Element-wise minimum of array elements.

Compare two tensors and returns a new tensor containing the element-wise minima. If one of the elements being compared is a NaN, then the non-nan element is returned. If both elements are NaNs then the first is returned. The latter distinction is important for complex NaNs, which are defined as at least one of the real or imaginary parts being a NaN. The net effect is that NaNs are ignored when possible.

x1, x2 : array_like
The tensors holding the elements to be compared. They must have the same shape.
out : Tensor, None, or tuple of Tensor and None, optional
A location into which the result is stored. If provided, it must have a shape that the inputs broadcast to. If not provided or None, a freshly-allocated tensor is returned. A tuple (possible only as a keyword argument) must have length equal to the number of outputs.
where : array_like, optional
Values of True indicate to calculate the ufunc at that position, values of False indicate to leave the value in the output alone.

**kwargs

y : Tensor or scalar
The minimum of x1 and x2, element-wise.
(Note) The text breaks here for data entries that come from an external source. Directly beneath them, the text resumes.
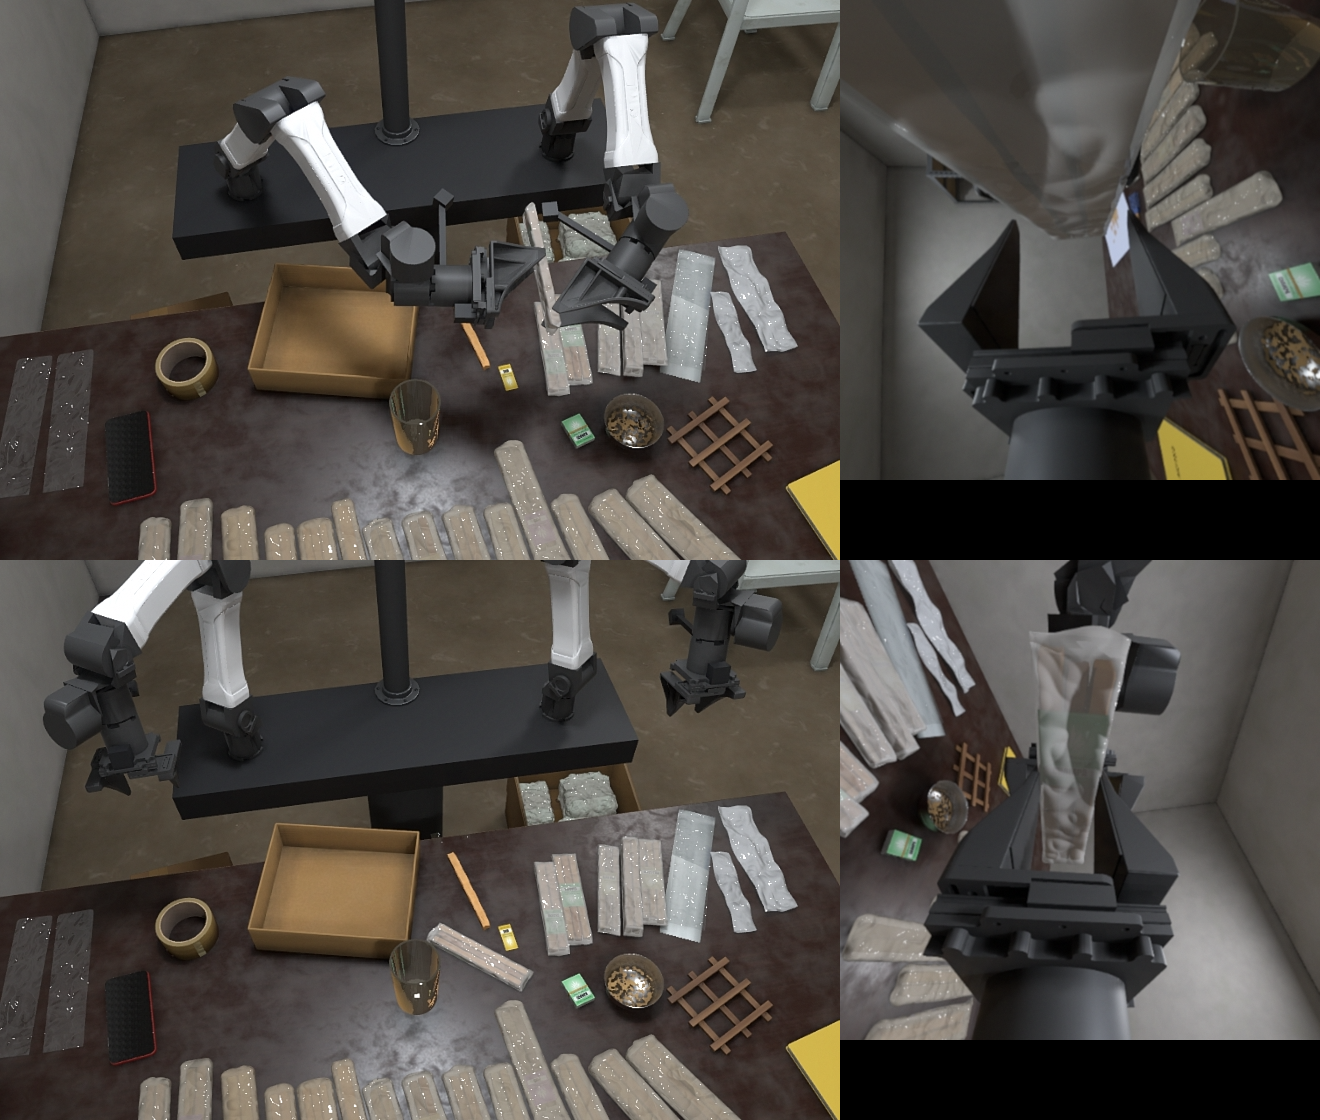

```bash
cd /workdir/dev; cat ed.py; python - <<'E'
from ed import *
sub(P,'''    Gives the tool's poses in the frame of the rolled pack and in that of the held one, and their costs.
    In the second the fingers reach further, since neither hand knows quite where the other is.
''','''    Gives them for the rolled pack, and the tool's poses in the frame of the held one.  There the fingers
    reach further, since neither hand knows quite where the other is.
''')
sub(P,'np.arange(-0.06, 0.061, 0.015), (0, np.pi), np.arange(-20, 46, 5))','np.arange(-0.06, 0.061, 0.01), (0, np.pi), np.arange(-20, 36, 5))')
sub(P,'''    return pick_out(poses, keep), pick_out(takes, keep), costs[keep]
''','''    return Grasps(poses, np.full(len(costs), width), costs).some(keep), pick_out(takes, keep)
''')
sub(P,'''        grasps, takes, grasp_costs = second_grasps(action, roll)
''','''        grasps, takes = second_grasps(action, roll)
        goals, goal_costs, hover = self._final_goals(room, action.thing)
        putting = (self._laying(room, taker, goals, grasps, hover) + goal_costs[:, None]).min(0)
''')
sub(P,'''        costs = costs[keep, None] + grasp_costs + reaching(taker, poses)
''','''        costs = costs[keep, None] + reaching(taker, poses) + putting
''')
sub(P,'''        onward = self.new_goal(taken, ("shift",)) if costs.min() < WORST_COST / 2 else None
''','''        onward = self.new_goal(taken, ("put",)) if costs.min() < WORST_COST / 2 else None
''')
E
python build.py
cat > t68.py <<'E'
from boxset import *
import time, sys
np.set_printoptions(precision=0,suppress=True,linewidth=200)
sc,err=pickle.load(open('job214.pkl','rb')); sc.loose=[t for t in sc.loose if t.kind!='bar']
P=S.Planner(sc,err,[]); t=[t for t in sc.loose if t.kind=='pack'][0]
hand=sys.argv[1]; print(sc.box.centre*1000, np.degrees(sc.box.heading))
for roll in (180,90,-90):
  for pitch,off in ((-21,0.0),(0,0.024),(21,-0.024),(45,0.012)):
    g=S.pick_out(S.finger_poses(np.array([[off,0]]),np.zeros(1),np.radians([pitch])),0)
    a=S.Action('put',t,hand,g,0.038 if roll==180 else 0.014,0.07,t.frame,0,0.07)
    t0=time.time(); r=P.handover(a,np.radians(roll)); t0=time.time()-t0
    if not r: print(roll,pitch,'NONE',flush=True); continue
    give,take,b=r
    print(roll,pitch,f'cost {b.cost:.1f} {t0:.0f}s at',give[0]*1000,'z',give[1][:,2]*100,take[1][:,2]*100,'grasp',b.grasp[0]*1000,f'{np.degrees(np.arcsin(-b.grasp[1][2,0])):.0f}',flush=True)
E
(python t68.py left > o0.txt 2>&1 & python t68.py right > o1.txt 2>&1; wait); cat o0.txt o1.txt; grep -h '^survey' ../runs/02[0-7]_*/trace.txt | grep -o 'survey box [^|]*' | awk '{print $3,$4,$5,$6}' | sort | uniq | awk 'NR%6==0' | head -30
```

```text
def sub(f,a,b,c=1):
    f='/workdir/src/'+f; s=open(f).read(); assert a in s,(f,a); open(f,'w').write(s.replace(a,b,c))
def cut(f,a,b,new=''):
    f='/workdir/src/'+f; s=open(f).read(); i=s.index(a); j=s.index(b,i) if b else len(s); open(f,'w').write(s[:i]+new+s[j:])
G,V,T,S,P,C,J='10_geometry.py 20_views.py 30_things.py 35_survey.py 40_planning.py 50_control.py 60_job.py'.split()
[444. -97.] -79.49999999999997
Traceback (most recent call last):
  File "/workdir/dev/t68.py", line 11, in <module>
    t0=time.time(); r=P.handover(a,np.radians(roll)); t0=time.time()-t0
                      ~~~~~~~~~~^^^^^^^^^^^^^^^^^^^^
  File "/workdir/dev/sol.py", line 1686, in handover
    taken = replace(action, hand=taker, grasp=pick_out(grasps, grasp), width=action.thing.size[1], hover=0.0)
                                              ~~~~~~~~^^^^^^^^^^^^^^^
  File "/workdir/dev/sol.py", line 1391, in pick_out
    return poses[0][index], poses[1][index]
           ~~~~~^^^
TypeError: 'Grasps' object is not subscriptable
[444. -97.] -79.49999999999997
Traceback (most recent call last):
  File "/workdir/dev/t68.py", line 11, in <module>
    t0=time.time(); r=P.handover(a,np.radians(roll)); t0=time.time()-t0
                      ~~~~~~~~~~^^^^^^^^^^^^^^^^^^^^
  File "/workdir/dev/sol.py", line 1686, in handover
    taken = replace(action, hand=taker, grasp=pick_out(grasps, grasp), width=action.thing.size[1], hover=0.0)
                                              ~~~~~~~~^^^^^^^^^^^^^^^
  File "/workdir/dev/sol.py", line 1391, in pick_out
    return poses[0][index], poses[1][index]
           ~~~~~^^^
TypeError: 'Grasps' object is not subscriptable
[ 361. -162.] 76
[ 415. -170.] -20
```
Returns scalar if both x1 and x2 are scalars.
fmax :
Element-wise maximum of two tensors, ignores NaNs.
minimum :
Element-wise minimum of two tensors, propagates NaNs.
amin :
The minimum value of a tensor along a given axis, propagates NaNs.
nanmin :
The minimum value of a tensor along a given axis, ignores NaNs.

maximum, amax, nanmax

The fmin is equivalent to mt.where(x1 <= x2, x1, x2) when neither x1 nor x2 are NaNs, but it is faster and does proper broadcasting.

>>> import mars.tensor as mt

>>> mt.fmin([2, 3, 4], [1, 5, 2]).execute()
array([1, 3, 2])

>>> mt.fmin(mt.eye(2), [0.5, 2]).execute()
array([[ 0.5,  0. ],
[ 0. ,  1. ]])

>>> mt.fmin([mt.nan, 0, mt.nan],[0, mt.nan, mt.nan]).execute()
array([  0.,   0.,  NaN])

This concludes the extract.